The full picture of Turkey’s role in supporting the rise of the Islamic State in Syria and ISIS remains unclear, but it is clear that Turkey helped midwife the organization’s rise to prominence.

It is remarkable that Turkish leaders have yet to issue a single word of condemnation over ISIS’ blood-letting in Iraq in recent months. Furthermore, Foreign Minister Ahmet Davutoğlu has repeatedly downplayed the ISIS threat, taken pains to describe it as an “opposition group” against former Iraqi Prime Minister Nouri al-Maliki, blamed al-Maliki’s policies for all problems in Iraq, and derided the Turkmens forced to flee the ISIS onslaught for “causing most damage to themselves.” The AKP’s ideological blind spots have led Ankara to allow itself to slide into Iraq’s sectarian quagmire. For Ankara, the problem is Maliki’s Shi’a sectarianism, and he is the enemy. By contrast, ISIS is viewed not as a dangerous terrorist group, but as a legitimate although brutal response to Maliki. The parallels to Pakistan’s attitude toward Jihadis in Kashmir and Afghanistan in the 1990s are glaring, and Turkey stands likely to pay a similarly high price.

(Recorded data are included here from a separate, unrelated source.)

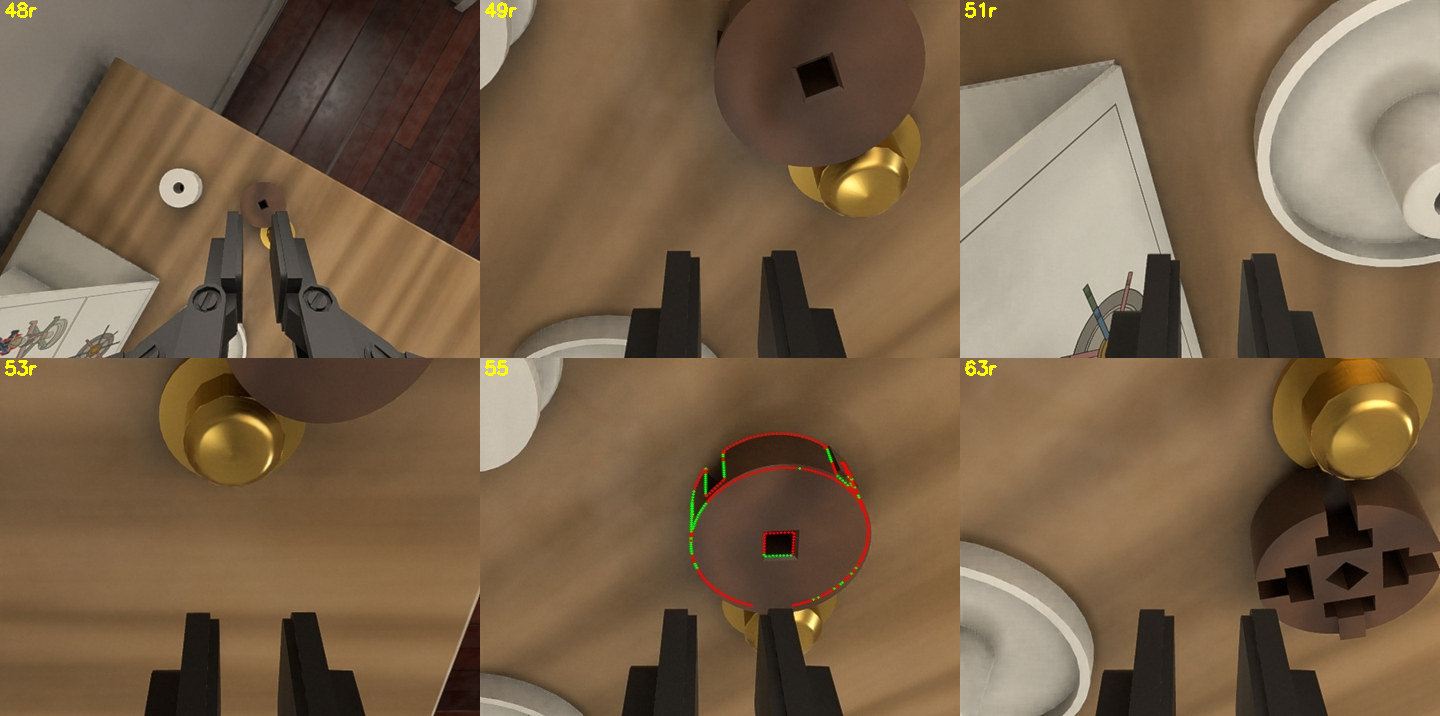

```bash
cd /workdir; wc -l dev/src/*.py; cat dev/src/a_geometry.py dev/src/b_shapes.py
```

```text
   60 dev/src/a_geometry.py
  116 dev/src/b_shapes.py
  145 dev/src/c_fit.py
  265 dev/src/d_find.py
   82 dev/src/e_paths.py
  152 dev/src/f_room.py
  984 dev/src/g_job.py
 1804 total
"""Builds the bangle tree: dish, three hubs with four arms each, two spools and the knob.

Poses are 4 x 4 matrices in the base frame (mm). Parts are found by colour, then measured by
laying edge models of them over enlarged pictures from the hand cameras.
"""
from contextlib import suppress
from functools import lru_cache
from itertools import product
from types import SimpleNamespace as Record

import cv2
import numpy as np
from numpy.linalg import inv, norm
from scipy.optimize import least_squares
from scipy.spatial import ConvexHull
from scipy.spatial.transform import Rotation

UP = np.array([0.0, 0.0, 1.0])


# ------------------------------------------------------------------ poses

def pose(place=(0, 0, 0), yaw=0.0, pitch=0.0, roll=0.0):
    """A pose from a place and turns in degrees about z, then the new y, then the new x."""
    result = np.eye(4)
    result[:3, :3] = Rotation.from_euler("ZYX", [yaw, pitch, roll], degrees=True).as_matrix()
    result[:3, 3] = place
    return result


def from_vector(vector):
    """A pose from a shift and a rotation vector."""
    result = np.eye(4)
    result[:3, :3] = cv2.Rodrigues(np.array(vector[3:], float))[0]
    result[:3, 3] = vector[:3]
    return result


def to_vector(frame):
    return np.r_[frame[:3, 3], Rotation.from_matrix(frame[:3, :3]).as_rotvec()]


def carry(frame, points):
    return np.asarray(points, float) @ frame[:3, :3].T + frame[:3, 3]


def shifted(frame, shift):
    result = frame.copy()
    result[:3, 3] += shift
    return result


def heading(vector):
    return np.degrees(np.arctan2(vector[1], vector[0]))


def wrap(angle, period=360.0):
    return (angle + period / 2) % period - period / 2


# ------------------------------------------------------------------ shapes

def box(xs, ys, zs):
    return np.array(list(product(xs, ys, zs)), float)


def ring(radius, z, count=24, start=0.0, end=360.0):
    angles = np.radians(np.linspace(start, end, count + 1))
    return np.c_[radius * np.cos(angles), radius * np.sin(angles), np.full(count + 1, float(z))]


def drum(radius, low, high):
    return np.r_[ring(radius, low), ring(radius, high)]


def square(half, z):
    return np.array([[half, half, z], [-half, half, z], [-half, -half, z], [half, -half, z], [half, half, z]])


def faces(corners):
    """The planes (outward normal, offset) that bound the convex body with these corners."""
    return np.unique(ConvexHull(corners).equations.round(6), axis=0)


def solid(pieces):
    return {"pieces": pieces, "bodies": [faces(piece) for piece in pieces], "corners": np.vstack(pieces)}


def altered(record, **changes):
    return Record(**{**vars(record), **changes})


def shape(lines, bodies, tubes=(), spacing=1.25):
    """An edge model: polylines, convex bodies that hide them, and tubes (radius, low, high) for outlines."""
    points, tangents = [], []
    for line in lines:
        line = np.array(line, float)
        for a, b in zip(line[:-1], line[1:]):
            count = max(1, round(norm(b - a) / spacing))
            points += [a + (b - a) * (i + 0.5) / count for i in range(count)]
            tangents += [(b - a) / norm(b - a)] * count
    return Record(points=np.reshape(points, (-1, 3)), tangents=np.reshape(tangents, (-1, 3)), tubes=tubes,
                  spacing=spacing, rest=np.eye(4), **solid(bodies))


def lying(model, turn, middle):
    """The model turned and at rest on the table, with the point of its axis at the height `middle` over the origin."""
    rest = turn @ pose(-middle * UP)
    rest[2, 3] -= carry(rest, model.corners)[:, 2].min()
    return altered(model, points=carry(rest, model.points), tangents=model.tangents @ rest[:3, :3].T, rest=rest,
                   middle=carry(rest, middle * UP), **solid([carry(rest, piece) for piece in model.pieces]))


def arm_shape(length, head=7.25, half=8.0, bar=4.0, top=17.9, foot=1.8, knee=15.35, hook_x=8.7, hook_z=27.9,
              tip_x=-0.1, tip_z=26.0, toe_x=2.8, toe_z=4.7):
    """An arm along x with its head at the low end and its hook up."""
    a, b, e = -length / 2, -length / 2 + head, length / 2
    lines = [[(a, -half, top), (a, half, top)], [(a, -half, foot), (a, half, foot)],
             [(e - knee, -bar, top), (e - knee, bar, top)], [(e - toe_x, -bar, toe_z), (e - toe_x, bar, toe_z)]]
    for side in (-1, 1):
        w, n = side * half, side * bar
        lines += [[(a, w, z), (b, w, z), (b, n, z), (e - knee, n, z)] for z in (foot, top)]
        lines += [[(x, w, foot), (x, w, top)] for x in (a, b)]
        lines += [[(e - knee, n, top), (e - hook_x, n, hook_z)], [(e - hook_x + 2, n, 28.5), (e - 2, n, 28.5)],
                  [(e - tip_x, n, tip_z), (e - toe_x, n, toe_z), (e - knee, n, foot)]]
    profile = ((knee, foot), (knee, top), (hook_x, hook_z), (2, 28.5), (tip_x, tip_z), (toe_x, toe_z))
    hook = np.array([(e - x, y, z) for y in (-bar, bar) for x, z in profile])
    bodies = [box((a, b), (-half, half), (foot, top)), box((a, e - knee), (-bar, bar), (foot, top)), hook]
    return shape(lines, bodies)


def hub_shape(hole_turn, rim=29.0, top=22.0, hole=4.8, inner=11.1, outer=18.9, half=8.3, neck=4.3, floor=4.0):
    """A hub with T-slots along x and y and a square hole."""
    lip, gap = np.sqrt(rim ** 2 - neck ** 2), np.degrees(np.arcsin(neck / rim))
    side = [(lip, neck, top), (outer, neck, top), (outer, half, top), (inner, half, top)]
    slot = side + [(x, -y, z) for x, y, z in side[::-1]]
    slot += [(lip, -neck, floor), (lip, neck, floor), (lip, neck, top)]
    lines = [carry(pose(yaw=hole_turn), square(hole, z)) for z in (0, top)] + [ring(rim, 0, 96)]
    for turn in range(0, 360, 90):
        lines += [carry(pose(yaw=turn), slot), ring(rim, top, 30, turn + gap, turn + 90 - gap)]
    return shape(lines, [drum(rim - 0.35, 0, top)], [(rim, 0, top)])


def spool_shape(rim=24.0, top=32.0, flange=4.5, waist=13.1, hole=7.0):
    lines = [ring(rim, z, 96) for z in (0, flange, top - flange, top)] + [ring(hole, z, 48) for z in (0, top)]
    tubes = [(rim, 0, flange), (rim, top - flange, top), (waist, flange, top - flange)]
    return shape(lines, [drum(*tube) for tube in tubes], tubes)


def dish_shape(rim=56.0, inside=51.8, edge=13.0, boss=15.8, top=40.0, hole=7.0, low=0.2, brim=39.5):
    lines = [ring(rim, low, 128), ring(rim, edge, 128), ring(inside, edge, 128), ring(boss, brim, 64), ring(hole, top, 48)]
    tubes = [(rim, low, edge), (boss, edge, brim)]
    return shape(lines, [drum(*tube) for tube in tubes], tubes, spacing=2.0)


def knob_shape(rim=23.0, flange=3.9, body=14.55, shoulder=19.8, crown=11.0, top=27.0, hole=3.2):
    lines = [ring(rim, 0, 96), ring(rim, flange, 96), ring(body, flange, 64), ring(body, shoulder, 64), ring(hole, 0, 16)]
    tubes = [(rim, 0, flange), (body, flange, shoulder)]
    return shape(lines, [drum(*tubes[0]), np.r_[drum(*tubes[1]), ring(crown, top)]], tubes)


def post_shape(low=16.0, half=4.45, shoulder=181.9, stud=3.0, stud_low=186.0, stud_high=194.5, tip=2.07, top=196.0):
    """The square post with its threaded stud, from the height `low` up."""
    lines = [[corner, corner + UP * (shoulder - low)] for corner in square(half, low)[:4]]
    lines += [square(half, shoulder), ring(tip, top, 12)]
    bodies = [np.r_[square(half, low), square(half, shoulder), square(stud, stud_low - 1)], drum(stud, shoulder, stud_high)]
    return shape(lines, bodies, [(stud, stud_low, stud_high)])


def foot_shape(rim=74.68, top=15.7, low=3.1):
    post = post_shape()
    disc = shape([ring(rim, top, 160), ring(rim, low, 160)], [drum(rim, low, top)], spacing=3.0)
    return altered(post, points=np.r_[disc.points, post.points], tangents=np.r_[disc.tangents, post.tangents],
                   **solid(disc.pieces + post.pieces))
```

It is now accepted in the West that Erdoğan’s and Davutoğlu’s Sunni-sectarian foreign policy has collapsed, leaving Turkey with little influence in the region and generating problems that have come to threaten its own integrity. Yet there is little indication of a change in the insular, ideological mindset that shapes Erdoğan’s leadership. Indeed, one of his chief advisors, Yiğit Bulut, has already publicly toyed with the idea of abandoning the European Union integration process while simultaneously stating that Turkey should focus on its ties with the United States. As such, the divergence of Turkish and American perceptions of the world will only grow.

Against this background, U.S. policymakers will face many difficulties dealing with Turkey. On the one hand, America has few allies in the region and will be forced to seek Erdoğan’s cooperation. But in so doing, American officials should not expect the behavior of an ally, in spite of Turkey’s NATO membership. Turkey’s priorities may occasionally align with America’s, but more often, they will not. Syria and Iraq have showed that when that happens, Erdoğan cannot be trusted. Despite Turkey’s dependence on its security and defense partnership with America, there should be no illusions of Turkey serving as a close partner, advancing American interests in the Middle East.